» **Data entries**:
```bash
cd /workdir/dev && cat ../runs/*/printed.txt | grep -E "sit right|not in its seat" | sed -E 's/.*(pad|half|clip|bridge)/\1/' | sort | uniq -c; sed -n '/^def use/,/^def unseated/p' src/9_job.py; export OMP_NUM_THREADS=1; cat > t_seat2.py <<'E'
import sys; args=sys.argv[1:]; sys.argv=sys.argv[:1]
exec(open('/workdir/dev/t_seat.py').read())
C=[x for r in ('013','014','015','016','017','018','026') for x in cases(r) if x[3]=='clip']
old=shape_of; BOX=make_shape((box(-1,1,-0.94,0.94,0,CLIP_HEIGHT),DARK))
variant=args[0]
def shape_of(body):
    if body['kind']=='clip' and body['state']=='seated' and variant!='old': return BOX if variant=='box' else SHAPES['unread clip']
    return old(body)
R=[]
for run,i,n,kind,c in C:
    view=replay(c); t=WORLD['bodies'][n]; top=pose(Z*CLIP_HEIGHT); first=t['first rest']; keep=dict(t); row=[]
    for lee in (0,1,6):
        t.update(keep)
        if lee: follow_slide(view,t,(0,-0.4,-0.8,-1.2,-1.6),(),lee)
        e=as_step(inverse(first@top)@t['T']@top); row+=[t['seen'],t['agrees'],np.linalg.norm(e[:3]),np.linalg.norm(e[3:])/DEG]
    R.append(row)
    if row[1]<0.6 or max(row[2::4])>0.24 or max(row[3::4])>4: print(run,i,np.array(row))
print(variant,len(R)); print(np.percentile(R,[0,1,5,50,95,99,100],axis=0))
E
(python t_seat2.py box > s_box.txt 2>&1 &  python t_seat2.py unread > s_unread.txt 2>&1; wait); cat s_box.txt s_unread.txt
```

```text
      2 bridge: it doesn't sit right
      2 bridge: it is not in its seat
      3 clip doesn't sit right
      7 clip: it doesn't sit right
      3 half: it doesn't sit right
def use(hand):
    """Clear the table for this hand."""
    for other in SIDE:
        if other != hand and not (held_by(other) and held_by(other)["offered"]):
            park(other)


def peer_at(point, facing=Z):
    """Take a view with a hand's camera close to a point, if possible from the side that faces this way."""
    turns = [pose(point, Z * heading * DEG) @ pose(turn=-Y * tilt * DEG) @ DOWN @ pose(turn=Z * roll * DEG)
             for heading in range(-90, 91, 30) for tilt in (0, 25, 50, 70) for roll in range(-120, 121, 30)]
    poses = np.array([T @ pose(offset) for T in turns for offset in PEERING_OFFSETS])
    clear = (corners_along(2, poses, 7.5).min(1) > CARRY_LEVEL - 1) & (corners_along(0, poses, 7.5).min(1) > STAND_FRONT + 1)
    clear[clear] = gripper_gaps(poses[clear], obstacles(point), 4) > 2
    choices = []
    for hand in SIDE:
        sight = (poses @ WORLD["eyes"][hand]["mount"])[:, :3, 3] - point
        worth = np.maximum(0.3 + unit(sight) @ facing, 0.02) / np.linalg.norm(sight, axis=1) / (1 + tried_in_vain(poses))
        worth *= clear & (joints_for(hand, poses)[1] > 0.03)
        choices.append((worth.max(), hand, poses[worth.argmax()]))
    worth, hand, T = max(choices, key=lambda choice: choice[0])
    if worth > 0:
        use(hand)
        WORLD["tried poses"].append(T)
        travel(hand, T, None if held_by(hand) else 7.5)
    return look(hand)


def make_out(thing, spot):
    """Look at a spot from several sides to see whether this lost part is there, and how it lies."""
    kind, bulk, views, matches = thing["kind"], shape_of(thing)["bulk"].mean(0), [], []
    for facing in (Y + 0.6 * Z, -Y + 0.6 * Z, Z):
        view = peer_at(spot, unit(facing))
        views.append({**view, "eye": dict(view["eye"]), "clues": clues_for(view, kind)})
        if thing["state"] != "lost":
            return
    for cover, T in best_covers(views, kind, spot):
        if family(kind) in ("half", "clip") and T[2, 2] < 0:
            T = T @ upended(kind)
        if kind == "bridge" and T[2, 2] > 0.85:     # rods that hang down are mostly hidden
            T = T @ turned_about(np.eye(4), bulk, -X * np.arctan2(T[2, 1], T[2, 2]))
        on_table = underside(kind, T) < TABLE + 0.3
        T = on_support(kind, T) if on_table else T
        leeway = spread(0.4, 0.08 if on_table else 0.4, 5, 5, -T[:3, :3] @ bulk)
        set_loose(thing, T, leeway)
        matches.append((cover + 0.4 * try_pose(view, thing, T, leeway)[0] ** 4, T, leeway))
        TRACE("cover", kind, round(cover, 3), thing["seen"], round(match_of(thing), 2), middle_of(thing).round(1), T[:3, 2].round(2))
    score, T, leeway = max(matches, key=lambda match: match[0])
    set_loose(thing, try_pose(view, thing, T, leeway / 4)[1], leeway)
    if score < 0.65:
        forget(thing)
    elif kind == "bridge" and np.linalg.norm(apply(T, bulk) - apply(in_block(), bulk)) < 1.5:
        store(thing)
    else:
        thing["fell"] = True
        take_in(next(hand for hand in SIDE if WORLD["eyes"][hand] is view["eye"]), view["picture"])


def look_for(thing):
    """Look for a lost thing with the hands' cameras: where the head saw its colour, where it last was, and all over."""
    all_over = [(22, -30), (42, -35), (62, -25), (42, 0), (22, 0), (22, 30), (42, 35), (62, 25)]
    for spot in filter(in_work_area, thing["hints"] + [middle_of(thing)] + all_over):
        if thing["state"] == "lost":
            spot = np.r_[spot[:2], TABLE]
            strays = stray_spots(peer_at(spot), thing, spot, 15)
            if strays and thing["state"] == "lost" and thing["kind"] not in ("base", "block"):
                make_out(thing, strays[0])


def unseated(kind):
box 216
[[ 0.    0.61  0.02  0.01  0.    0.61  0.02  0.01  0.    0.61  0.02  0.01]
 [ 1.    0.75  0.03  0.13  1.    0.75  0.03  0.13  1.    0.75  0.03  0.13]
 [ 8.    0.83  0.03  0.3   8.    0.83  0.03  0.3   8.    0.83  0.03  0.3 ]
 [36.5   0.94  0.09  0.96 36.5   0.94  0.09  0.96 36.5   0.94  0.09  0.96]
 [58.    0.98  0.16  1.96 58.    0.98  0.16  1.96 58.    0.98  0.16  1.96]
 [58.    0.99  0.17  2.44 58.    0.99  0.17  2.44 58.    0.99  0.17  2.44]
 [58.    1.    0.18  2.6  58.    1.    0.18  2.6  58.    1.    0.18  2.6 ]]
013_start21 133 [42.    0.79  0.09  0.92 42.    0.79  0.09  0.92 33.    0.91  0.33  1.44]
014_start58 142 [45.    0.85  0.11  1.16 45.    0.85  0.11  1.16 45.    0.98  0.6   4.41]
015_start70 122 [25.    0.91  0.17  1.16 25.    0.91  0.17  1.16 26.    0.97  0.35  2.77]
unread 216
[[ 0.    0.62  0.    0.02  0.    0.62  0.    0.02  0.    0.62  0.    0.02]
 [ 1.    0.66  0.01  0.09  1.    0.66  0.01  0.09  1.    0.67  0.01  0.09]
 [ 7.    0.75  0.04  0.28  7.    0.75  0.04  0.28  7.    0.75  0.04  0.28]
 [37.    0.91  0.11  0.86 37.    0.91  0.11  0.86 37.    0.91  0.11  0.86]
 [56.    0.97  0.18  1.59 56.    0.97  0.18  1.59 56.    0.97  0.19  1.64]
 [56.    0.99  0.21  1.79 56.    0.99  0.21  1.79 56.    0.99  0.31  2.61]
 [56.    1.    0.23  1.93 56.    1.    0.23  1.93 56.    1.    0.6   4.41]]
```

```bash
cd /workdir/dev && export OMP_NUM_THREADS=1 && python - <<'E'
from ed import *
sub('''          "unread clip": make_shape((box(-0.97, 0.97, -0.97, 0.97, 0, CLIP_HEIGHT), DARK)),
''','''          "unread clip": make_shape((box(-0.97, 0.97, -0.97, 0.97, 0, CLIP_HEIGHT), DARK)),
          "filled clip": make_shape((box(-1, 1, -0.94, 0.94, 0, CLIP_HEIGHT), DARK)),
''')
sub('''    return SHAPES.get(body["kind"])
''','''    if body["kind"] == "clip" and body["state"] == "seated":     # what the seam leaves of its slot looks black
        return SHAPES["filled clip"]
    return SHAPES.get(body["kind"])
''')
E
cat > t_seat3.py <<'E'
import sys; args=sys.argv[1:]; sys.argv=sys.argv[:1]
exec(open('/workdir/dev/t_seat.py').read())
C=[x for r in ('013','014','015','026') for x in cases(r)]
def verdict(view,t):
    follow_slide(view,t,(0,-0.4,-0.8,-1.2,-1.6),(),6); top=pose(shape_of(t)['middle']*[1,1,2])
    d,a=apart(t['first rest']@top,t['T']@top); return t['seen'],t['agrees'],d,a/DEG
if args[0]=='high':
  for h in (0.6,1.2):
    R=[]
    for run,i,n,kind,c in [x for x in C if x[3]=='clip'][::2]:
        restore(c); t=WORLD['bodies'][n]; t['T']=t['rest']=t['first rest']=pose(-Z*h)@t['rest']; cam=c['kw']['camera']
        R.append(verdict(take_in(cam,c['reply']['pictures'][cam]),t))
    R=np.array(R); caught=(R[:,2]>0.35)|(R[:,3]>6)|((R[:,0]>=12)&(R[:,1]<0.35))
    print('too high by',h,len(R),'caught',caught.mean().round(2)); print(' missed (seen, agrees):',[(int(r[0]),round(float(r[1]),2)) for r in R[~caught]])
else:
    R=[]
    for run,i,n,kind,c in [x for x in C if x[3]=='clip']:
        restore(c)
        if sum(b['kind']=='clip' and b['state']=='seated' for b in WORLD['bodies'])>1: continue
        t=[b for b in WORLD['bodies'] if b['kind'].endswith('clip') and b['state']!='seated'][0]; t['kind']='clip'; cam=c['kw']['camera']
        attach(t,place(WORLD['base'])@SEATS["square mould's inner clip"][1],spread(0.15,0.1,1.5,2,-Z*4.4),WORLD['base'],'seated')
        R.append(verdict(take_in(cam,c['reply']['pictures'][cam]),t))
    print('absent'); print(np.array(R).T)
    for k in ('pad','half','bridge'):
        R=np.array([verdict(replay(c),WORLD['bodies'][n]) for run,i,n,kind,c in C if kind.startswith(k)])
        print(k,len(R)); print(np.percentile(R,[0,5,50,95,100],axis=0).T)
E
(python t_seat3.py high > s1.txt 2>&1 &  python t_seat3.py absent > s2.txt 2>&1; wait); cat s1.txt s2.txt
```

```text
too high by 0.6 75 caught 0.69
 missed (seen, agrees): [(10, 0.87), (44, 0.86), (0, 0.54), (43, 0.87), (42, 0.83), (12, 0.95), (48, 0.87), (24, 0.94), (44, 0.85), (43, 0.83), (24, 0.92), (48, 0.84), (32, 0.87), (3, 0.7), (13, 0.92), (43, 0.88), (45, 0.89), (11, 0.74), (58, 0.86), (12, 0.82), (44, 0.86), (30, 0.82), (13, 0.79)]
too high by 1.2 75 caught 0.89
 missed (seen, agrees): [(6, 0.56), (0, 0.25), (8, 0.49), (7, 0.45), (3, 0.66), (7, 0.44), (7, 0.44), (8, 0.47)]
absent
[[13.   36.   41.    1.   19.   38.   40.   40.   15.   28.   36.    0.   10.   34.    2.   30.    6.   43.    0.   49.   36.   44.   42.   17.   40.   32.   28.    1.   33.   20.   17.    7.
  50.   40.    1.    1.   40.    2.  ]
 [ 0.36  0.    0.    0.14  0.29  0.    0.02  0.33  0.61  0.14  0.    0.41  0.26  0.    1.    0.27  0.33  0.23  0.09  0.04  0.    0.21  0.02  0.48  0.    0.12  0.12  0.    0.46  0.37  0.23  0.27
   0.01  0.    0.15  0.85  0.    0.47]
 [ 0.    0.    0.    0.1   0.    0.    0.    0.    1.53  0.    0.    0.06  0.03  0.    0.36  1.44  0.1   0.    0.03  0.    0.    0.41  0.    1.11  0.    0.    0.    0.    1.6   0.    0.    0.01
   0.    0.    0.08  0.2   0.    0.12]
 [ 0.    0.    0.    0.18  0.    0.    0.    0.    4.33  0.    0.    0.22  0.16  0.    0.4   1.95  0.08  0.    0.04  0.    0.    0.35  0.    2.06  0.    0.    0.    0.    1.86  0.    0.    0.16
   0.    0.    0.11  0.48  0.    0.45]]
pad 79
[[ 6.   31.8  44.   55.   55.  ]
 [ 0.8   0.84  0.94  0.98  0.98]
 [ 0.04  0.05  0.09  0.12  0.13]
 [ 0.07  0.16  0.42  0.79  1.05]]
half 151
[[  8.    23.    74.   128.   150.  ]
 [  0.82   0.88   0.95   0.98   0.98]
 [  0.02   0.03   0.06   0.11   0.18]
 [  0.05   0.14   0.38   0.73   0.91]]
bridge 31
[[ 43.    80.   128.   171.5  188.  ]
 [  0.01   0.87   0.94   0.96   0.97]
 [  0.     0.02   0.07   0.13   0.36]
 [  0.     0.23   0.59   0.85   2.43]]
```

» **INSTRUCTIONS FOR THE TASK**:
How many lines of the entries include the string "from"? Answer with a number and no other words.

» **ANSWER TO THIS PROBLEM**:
3